261. Head

261. Head

Terracotta
H: 19 cm
From Nok (Northern Nigeria)
Nok Culture
c. 500 B.C. - A.D. 200
Ex: Koro hunter from Masaru
Neville de Bourbel Priestley, Somerset (1936-1972)

Nok terracottas were built up in wet clay, parts formed by cutting away and while still plastic certain details incised and impressed on the surface before firing. This example was built up piecemeal, traces of fingers and of a rudimentary implement still visible on the inside.

Surface adornments such as tresses of hair would have been made separately and applied, and the terracottas may have been covered with a slip before burnishing. This head is of a grey red clay mix with small particles of quartz and mica.

The face has the typical Nok style almond shape of eyes, punched eyebrows and the ears, outlined by two braids of hair, are surmounted by a cross which may be the artist's signature. Both the pupils and the ears have been pierced. The head is surmounted by a cap and the neck is adorned with thick strands that may represent necklaces of plaited fibres.

Bernard Fagg saw a similarity in the shape of this head with one[1] in Jos and with two figures [2] also in Jos.
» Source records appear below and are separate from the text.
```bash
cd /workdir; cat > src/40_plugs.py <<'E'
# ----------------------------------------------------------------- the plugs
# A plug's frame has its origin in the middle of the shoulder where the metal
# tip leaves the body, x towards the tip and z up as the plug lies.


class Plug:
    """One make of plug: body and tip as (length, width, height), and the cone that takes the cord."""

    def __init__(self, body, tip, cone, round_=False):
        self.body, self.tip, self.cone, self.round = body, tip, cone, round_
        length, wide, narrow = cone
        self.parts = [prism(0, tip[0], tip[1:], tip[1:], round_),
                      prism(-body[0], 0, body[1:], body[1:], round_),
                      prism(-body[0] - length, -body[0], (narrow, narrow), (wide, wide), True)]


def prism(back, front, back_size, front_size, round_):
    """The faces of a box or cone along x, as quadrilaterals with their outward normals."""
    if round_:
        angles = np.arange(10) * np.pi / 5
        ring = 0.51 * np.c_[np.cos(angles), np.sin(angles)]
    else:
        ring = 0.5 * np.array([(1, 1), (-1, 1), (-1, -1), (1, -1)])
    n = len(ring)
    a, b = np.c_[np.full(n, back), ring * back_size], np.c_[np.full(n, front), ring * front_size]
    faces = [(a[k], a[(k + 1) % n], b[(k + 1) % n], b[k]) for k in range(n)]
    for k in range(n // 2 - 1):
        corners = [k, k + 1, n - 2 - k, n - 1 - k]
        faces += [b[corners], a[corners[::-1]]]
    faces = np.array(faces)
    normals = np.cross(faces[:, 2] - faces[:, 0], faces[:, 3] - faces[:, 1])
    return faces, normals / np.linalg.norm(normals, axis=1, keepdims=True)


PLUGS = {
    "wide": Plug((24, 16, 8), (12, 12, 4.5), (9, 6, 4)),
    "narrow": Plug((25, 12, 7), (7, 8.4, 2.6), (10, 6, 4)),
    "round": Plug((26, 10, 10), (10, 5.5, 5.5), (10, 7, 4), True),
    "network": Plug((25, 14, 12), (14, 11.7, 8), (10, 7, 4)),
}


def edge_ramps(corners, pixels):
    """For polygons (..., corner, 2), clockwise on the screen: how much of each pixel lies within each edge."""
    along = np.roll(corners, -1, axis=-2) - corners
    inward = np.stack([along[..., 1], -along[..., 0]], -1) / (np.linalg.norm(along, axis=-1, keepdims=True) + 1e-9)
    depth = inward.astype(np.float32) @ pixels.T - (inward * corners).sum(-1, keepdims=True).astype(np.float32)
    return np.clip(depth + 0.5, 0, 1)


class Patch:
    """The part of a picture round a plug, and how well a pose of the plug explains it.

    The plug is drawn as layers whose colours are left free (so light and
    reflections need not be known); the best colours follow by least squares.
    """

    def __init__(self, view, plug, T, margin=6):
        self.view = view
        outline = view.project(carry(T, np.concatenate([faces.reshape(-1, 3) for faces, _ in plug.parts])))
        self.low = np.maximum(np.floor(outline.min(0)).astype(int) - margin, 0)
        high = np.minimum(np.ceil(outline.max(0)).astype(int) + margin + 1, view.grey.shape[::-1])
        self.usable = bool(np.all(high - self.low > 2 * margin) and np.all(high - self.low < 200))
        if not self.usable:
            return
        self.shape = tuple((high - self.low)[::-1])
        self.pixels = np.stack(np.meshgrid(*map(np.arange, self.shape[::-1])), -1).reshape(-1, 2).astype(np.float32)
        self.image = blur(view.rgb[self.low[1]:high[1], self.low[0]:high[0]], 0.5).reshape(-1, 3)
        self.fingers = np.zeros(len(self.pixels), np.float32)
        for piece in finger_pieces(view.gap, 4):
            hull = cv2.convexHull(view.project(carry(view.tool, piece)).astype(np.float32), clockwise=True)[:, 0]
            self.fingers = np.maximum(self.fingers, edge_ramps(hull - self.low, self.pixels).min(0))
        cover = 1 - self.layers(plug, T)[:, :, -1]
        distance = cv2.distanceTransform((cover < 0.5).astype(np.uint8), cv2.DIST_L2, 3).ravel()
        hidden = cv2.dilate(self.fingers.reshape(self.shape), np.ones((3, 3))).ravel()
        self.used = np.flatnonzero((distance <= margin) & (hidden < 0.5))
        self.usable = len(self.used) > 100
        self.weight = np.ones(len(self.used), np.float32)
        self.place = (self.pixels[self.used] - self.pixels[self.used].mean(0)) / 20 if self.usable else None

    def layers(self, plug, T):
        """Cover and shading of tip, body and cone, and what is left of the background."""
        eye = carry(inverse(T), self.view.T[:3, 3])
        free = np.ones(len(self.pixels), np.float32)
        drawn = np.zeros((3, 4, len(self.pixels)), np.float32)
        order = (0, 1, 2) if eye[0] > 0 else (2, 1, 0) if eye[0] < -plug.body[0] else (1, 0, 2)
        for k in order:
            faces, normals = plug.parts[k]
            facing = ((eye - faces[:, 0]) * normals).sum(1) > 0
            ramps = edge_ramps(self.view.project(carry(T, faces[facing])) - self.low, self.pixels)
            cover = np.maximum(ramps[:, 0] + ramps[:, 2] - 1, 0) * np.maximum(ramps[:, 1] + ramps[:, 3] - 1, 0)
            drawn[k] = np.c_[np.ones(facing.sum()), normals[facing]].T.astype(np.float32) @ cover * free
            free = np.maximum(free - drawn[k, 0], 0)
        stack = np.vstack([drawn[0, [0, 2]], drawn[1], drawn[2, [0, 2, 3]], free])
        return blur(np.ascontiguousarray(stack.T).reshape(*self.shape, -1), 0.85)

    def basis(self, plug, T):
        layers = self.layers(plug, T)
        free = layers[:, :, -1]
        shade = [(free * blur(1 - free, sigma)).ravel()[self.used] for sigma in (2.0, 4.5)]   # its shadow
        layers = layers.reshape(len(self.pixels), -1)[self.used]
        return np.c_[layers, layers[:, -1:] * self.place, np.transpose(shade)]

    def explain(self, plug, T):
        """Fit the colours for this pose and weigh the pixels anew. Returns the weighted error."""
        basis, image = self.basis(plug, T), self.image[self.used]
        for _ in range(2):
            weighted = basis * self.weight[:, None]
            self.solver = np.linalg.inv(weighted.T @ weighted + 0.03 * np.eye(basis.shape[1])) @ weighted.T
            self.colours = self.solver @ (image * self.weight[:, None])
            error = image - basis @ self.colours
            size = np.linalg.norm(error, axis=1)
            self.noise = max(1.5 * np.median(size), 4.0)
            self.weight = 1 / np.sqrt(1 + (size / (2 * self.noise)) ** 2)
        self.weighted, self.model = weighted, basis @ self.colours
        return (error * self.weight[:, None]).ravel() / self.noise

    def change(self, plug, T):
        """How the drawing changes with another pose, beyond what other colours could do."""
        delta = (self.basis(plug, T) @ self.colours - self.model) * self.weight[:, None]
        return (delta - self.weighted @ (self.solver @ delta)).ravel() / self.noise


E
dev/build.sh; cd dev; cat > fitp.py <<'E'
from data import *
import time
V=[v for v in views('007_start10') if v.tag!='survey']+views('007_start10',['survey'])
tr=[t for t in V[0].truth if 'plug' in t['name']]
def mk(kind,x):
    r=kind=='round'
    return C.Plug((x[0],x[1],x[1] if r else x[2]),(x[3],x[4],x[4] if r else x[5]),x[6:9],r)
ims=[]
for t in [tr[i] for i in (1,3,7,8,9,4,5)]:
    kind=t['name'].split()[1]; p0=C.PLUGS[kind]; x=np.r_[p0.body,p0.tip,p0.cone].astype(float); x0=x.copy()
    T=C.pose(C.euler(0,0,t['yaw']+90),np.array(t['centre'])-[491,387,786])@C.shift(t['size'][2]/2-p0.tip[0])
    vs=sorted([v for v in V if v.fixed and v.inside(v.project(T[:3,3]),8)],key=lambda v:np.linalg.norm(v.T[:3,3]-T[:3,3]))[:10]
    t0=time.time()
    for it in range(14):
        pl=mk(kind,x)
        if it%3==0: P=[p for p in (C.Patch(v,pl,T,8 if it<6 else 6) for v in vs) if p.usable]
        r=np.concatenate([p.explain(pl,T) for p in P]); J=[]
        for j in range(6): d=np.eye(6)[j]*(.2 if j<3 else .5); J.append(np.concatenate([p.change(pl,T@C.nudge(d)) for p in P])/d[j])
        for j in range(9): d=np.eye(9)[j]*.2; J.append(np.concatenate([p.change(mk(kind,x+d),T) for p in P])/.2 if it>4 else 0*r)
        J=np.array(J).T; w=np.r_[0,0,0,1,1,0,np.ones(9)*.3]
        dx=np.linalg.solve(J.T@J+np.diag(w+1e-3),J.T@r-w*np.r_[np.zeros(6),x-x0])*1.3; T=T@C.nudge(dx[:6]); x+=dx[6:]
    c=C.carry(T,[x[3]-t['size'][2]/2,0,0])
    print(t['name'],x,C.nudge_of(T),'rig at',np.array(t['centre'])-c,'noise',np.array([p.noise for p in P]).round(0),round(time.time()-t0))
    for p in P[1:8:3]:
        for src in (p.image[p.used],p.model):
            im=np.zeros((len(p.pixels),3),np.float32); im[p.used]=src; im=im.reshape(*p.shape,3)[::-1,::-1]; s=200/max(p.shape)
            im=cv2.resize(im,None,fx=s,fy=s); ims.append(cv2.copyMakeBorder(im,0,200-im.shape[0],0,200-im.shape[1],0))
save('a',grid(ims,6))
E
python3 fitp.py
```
We think that the smaller kneeling one [3] is probably by the same hand as the present head [4].

Nok is the name given to the culture because the first terracotta sculptures of this hitherto unknown art were found six to forty-two feet deep on the western part of the Jos Plateau, in a village called Nok where tin was being mined in alluvial deposits.

The first example appeared in the 1920s, unidentified, and in the 1940s, Bernard Fagg proceeded to look out for and collect these terracottas. The dating is based on radio carbon and geological data.

The previous owner of the present example, a professional white hunter in Nigeria who later retired to England, told me the following: "The actual date of the finding of this (head) is not known. It was found by a Koro pagan hunter 'many years ago' when hunting at Nok. His village was Masaru, about 12 miles west of Nok, in the Zaria province of Northern Nigeria. We hunted together for many years and before he died, as I was travelling at the time, he told his eldest son to give it to me, saying, to 'bring me luck and safety in hunting'. My Koro friend had set it up in his abode and always made offerings to it before we left on a hunting expedition and, though we had some very narrow escapes, no harm ever befell either of us".

We wonder whether the head had something to do with this.

Evidence so far and conjecture point to the Nok culture being an agricultural society proficient in iron smelting and forging. A society hierarchically structured with a common religious and/or political focus.

The Nok people probably practised ancestor cult and believed in witchcraft. An element of ancestor worship is usual in West African belief.

Religious in purpose as evidenced by their subject and attitude, many of the Nok terracotta figures were cult objects and commemorative figures representing deities, spirit figures, mythical beings or deified ancestors. The sculptures are imbued with both vitality and life. The strength of the psychic content that we feel inherent in this head leads us to see in it an expression of its importance as the seat of vital strength.

Nok sculpture in terracotta, the oldest we know of in Africa so far, is of such sophistication and technical excellence that it cannot be an act of spontaneous creativity and must be preceded by a developed tradition. It has high artistic merit both in form and beauty. Furthermore, it may possibly have had a profound influence, even if only a collateral one, on subsequent Yoruba art tradition, after having meanwhile contributed to various expressions of terracotta sculpture.

Though the transition in time and space between Nok and Yoruba is largely unaccounted for, we feel that future discoveries may give the answer, as was the case with Greece for the period between Mycenaean and Geometric.

Exhibited and Published:
Arts africains dans les collections genevoises, cat. no. 86, pp. 103, 46 fig. 22.
Afrikanische Keramik, cat. no. 43, p. 206 col. pl. 1.
Ouvertures sur l'art africain, cat. no.3, pp. 57, 19 ill.
Corps sublimes, cat. no. 19, pp. 249, 17 ill.

Published:
Fagg, B: Nok Terracottas (Lagos, 1977), no. 59, pl. 59.
Arseniev, V.: Culture de l'ancienne espace nigérienne,"Hermitage Readings". The George Ortiz Collection,
St. Petersburg (12 April 1993), pp. 18-22, 27.


Ethnography Glossary







1 Jos Museum 70 J 20.9: Fagg, B.: Nok Terracottas, no. 10.

2 Jos Museum 60 J 2; 70 J 20.10: Fagg, B: op. cit., nos. 15, 20.

3 Jos Museum 60 J 2: Fagg, B: op. cit., no. 15

4 On account of its appearance and the feeling which it exudes.